How are aesthetics and ethics related to the practical realities of the global fashion industry? Both have played an important role in academic fashion studies to this point, but they are most often discussed in the context of abstract phenomena such as modernity and capitalism, or identity issues such as sexuality, class and gender. The essays in this volume strive instead to show how the realities of the global fashion industry have important and pertinent aesthetic and ethical consequences.
This collection provides critical and philosophical analysis of the interplay of aesthetics and ethics within the global fashion industry. Characterized by an increasingly fast spinning production, the industry is highly exploitative in terms of environment and labor force: underpaid textile workers, retailers working under brutal competition from the mass-merchandise discounters, young designers, seamstresses and curators often working for free, and a vast body of aspiring models.
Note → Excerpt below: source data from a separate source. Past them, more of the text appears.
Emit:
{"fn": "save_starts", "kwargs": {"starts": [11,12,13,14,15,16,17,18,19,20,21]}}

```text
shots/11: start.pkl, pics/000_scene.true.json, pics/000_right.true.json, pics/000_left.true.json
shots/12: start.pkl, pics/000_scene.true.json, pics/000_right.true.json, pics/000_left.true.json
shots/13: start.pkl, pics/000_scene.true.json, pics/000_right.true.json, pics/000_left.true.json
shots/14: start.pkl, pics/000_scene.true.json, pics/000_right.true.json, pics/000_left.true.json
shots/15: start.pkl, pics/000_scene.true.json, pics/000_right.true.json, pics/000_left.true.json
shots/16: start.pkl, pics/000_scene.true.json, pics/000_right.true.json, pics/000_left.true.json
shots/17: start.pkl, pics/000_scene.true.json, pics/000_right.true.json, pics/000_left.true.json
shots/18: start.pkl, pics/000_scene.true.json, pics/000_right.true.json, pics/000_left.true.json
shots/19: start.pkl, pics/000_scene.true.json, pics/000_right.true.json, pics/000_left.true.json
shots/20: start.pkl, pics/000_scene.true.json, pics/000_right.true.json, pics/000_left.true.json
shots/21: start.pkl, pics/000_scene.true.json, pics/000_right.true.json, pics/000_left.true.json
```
In addition, fashion-related aesthetic ideals are becoming more influential than ever in directing consumers in their social and personal identification processes and bodily practices with sometimes fatal consequences.
Covering a wide range of subjects such as fashion’s highly problematic production and consumption practices, the possibility of producing and consuming fashion ethically, fashion’s intimate connection with nature and technology, Fashion Aesthetics and Ethics highlights the powerful aesthetical presence of fashion in relation to its ethical premises and often problematic outcomes.